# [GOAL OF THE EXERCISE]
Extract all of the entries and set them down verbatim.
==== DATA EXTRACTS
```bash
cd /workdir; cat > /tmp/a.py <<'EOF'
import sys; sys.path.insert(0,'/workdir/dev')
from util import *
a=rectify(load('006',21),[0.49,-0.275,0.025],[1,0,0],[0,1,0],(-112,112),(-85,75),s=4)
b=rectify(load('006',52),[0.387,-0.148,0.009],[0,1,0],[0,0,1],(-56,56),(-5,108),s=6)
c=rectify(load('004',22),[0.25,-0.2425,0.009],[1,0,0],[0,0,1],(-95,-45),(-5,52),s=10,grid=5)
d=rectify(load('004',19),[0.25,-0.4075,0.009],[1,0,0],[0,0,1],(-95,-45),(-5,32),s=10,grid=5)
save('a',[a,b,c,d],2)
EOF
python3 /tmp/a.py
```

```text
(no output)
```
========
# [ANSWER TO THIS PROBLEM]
```bash
cd /workdir; cat > /tmp/a.py <<'EOF'
import sys; sys.path.insert(0,'/workdir/dev')
from util import *
a=rectify(load('006',21),[0.49,-0.275,0.025],[1,0,0],[0,1,0],(-112,112),(-85,75),s=4)
b=rectify(load('006',52),[0.387,-0.148,0.009],[0,1,0],[0,0,1],(-56,56),(-5,108),s=6)
c=rectify(load('004',22),[0.25,-0.2425,0.009],[1,0,0],[0,0,1],(-95,-45),(-5,52),s=10,grid=5)
d=rectify(load('004',19),[0.25,-0.4075,0.009],[1,0,0],[0,0,1],(-95,-45),(-5,32),s=10,grid=5)
save('a',[a,b,c,d],2)
EOF
python3 /tmp/a.py
```

```text
(no output)
```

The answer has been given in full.